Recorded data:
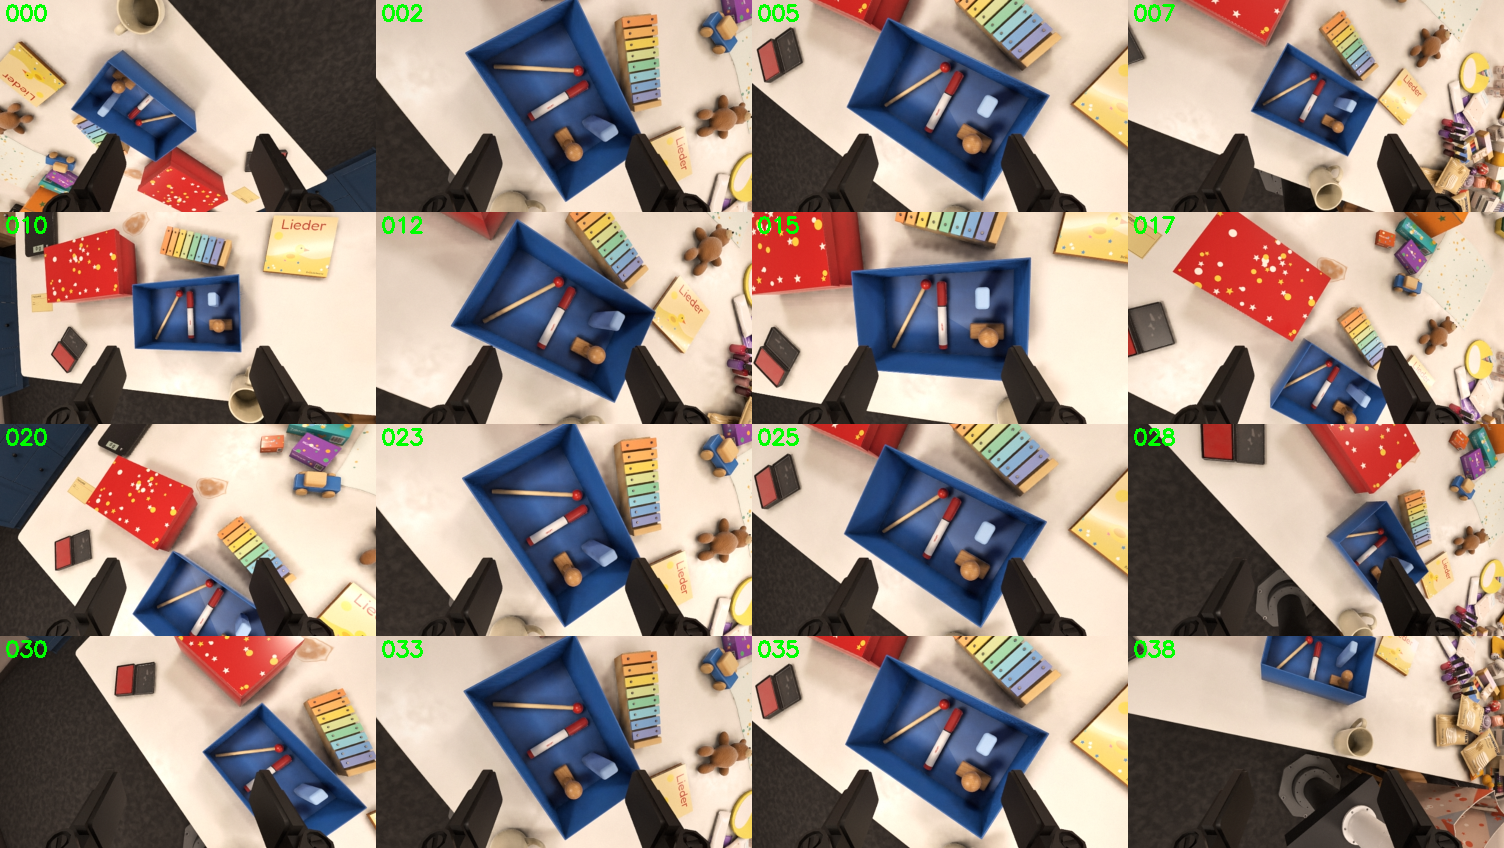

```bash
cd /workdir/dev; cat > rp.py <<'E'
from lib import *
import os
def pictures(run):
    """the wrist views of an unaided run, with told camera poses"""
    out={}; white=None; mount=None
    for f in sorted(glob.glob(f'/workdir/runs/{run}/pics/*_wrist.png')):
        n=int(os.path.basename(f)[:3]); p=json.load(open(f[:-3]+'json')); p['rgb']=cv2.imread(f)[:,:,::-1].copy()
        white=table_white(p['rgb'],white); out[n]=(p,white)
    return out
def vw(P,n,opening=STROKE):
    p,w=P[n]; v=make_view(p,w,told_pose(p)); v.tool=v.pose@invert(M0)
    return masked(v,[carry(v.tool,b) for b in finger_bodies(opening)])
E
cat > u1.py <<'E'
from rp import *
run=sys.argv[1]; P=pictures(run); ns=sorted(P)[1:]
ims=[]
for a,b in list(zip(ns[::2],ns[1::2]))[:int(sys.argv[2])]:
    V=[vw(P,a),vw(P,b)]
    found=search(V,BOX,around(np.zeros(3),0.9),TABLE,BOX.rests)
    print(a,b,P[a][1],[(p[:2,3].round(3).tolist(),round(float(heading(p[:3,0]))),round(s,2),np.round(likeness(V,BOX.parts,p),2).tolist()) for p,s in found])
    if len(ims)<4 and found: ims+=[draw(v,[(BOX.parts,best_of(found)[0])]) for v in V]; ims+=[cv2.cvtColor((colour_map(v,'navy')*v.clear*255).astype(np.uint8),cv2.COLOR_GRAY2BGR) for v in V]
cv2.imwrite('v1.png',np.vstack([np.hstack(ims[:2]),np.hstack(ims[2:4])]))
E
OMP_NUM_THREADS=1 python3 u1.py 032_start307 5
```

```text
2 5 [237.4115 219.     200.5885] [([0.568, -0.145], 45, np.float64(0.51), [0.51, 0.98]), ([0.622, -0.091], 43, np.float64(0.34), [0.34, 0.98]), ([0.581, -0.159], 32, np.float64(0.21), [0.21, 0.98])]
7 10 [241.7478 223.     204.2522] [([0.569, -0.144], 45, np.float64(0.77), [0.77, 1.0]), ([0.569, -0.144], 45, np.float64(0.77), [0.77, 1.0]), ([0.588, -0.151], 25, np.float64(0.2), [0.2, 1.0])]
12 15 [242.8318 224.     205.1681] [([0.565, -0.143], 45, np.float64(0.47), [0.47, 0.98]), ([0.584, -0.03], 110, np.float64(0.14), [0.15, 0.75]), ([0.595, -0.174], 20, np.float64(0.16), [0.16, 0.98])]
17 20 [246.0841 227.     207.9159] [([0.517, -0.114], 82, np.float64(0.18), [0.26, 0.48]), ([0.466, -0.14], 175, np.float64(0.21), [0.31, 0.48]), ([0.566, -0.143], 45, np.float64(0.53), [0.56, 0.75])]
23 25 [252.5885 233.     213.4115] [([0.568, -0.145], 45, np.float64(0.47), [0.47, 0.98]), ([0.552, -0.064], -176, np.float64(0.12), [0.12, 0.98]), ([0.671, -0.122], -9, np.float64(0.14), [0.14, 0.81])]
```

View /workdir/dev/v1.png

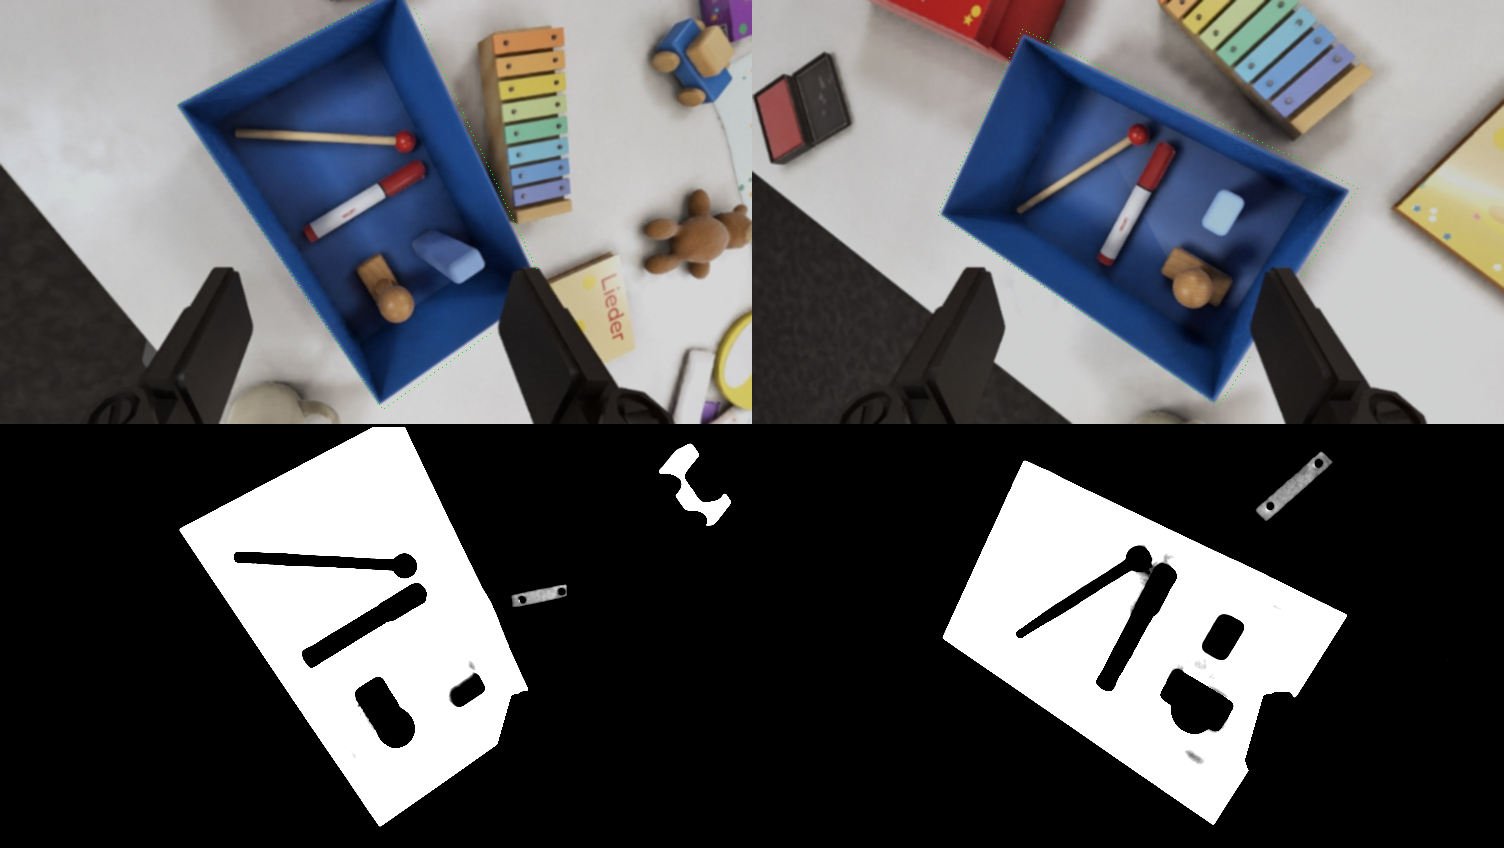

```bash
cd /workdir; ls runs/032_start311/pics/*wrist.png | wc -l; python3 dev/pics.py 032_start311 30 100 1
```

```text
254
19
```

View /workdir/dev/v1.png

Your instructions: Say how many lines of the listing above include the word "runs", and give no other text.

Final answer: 2